GV: Creo que cambió el orgullo. Todos nos sentimos mucho más orgullosos de pertenecer a Philips y nos sentimos más apasionados en lo que hacemos, vemos mucho más nuestra contribución en los resultados de la compañía.

MdB: Aumentó la cantidad de interés que empezamos a despertar en los candidatos que están en el mercado. Hoy es muy raro que una persona no quiera, por lo menos venir a escuchar, qué tenemos para contarle sobre alguna vacante.

"El rol del comite directivo es clave para iniciar esta transformación cultural porque la gente mira mucho el ejemplo del líder"

¿Cómo influye sobre los clientes el hecho de ser considerada un excelente lugar para trabajar?

GV: El saber que nuestra gente se siente orgullosa, sumamente satisfecha en el lugar donde trabaja aumento muchísimo nuestro relacionamiento con los clientes.

¿Qué es lo que tiene que tener una empresa para ser un excelente lugar para trabajar?

GV: Debe tener líderes comprometidos realmente con el involucramiento de su gente. Nosotros decimos en Philips que todos somos líderes, y creo que eso es importante para realmente ser una gran empresa para trabajar.

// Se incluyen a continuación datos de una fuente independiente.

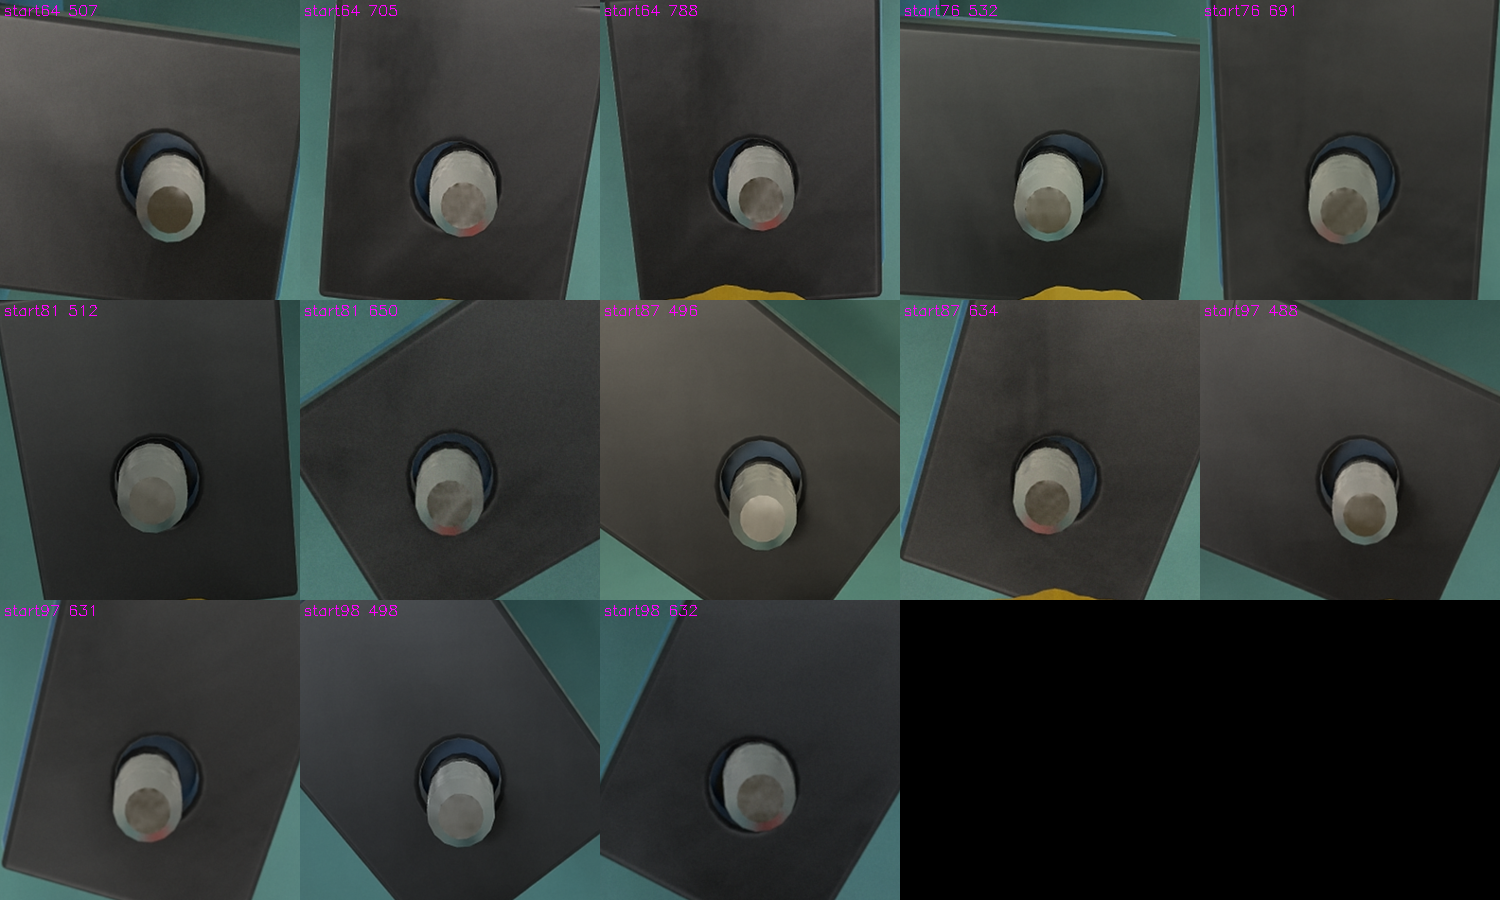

MdB: Tiene que tener la convicción genuina de querer serlo. De querer escuchar lo que tienen para decir los colaboradores. Que realmente sea una intención real alineada con la estrategia del negocio. Sin eso es muy difícil lograr un plan que sea sostenible y creíble con el tiempo. Y, por último, entender realmente que la clave del éxito son las personas. Eso tiene que ver con tener gente que venga a trabajar feliz, con una sonrisa.

¿Cuál creen ustedes que es el rol del Nº 1 o del comité directivo en un proceso de mejora para que esto sea sostenible en el tiempo?

GV: El rol del Nº 1 o del comité de dirección en estos procesos de mejora de clima, es básicamente ser el disparador y el facilitador del proceso. El proceso de mejora involucra a toda la organización con roles diferentes, y es importante que todos estén comprometidos, pero el Nº 1 deber ser quién impulsa este proceso de mejora.

Mdb: El rol del comité directivo es clave para iniciar esta transformación cultural porque la gente mira mucho el ejemplo del líder. Es más fuerte lo que el líder hace que lo que dice. Una vez que esto ya está implementado, creo que la organización es la que tiene que seguir liderando este proceso de transformación.